Sunday, August 26, 2012

Prayers--None Too Small

Lately, I've been noticing how much more our family prays now compared to life before missions. Or maybe it's not that we pray any more or less, it's that now we have even more faith that God will answer our prayers. I've always known that God answers prayers, but I don't know how much I actually took enough time to think about how much I believed it. We prayed the rosary and went to Mass and if something came up, we would pray for the intention in family prayers. We still do those things. But since missions, we've also been praying for things when they come up instead of waiting for later.
Before missions, too, if I told my mom I was upset or missing something, she would tell me to pray about it. I would, but I didn't really have a very strong trust that God would answer my prayer. Lately, God has been answering our prayers. And sometimes they're things that you wouldn't expect God to be particularly concerned about. I mean, of course He cares about all our needs but when you pray for something small, you don't realize how little it is compared to other problems until He answers it and you think "Wait. Why did He care so much as to let the TV work?" The answer is because He loves us.

When our brothers are about to watch a movie and the DVD player doesn't work, we pray over it.

When I have one of my knitting needles but the other one has been lost for a week, I pray about it and find it right when I need it.

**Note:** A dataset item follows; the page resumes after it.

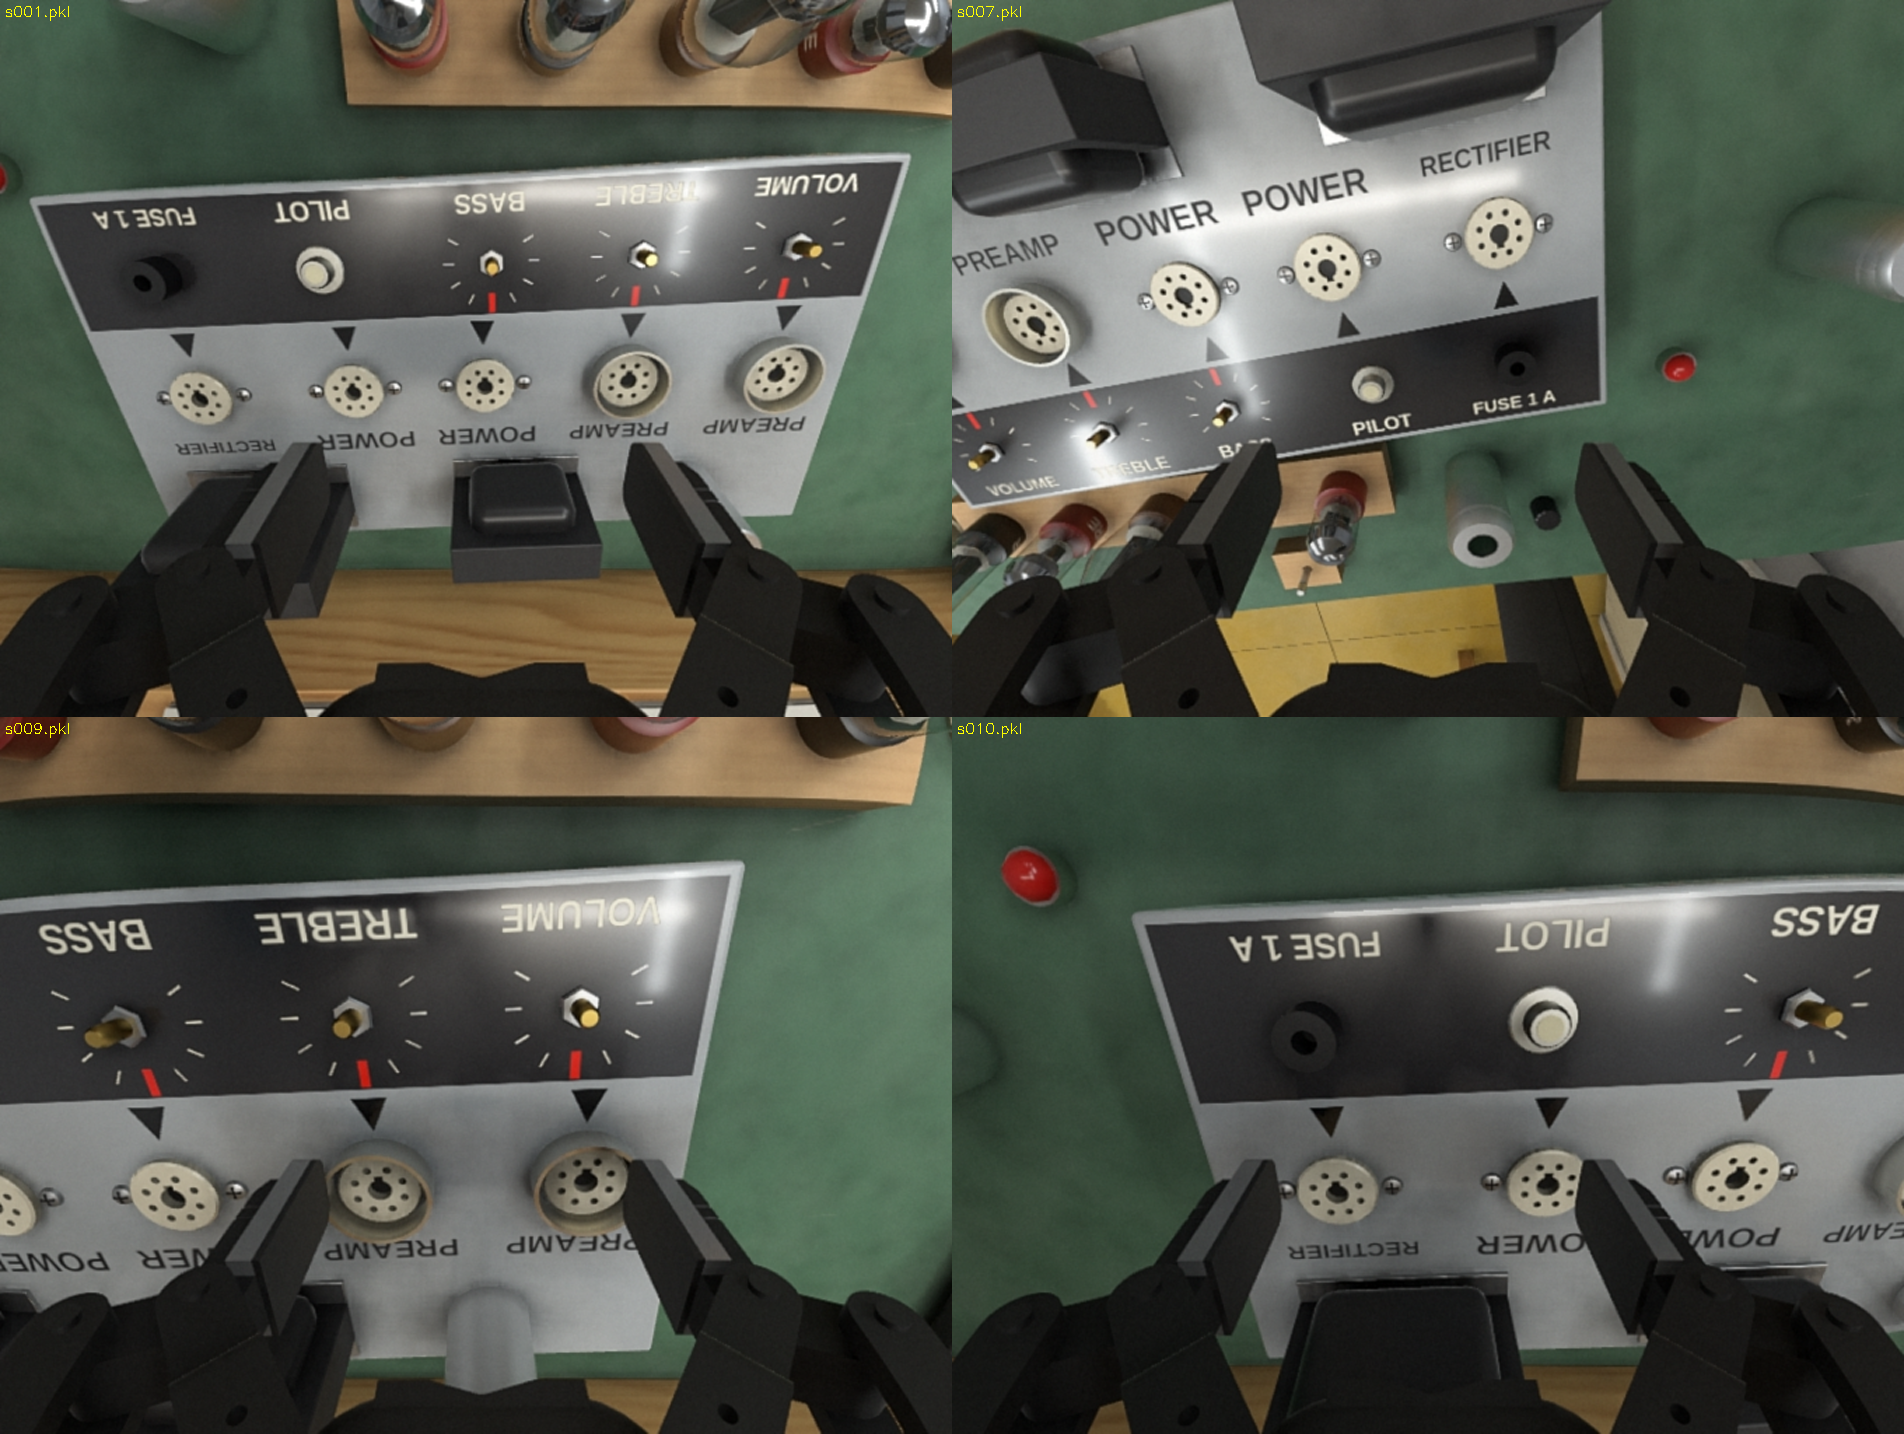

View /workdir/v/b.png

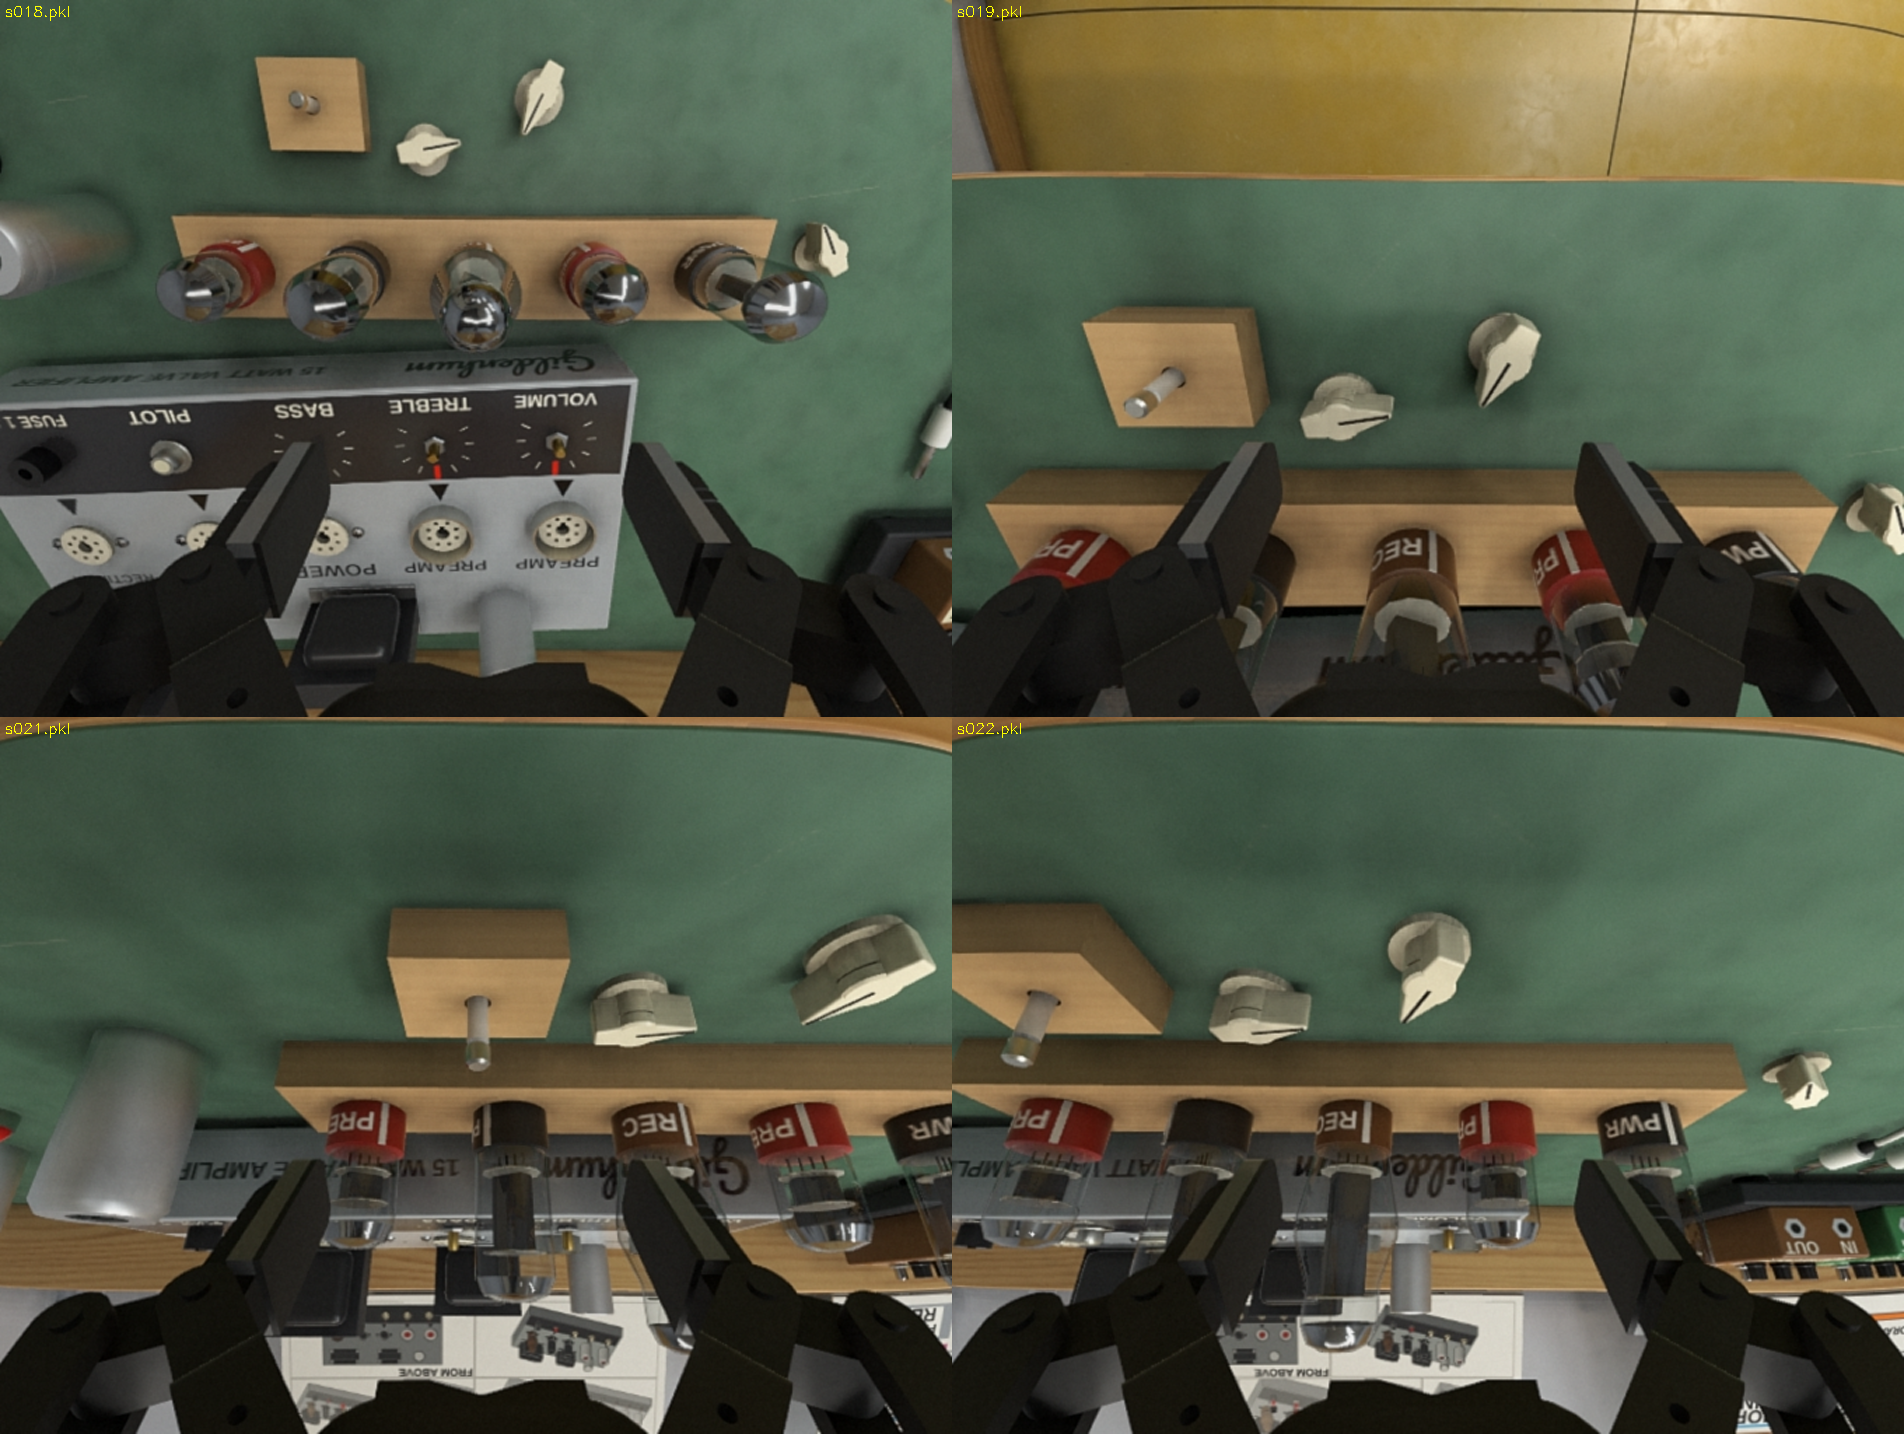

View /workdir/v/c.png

One time, I lost some of my writings that I didn't really need and could have lived without. But they were special to me because I had worked a long time writing them and didn't want to lose all my work. I looked all over in the house and checked places more than once. I finally went back to my room and couldn't understand where they could have gone. I had been praying while trying to find them but when I sat down in my room, I decided to really pray and trust that God would let me find what I was looking for. Two seconds after I had ended the Memorare, I sat on the floor and just for the sake of it, glanced under my bed. I sat staring at my papers that had fallen behind my bed and started laughing. I had already looked under my bed at least two times before then and hadn't seen a trace of them. But there they were. I don't know if the papers weren't there before, and God actually put them there, or if they were there the whole time and God didn't want me to see them until He saw how much I trusted Him first. Either way, it was a good way for me to experience that God cared enough for a little thing like that just cause I'm His child and He loves me.

Another time, we (Meredith; myself; a fellow missionary, Teresa; and two of our friends) were at a retreat and (I know, I was a little distracted) I was craving ice cream during Mass. Teresa had brought us to the retreat. So I prayed, "Lord, please let Teresa want to get us ice cream when we're driving back home." After I prayed it, I thought, "Well, what if God doesn't let us get ice cream?" But I put that thought away and said, "No. I KNOW God is going to let us have it."
By the end of the retreat, I had forgotten all about my earlier prayer. We were talking in the car on the way back to Big Woods, when Teresa suddenly says, "Hey, girls, do ya'll want ice cream?" And I started laughing and told her, "Oh my gosh, Teresa, I just prayed in Mass that you would get us some because I was really craving it!" And we all started laughing and she said, "Well, I'm glad God used me to answer your prayer!"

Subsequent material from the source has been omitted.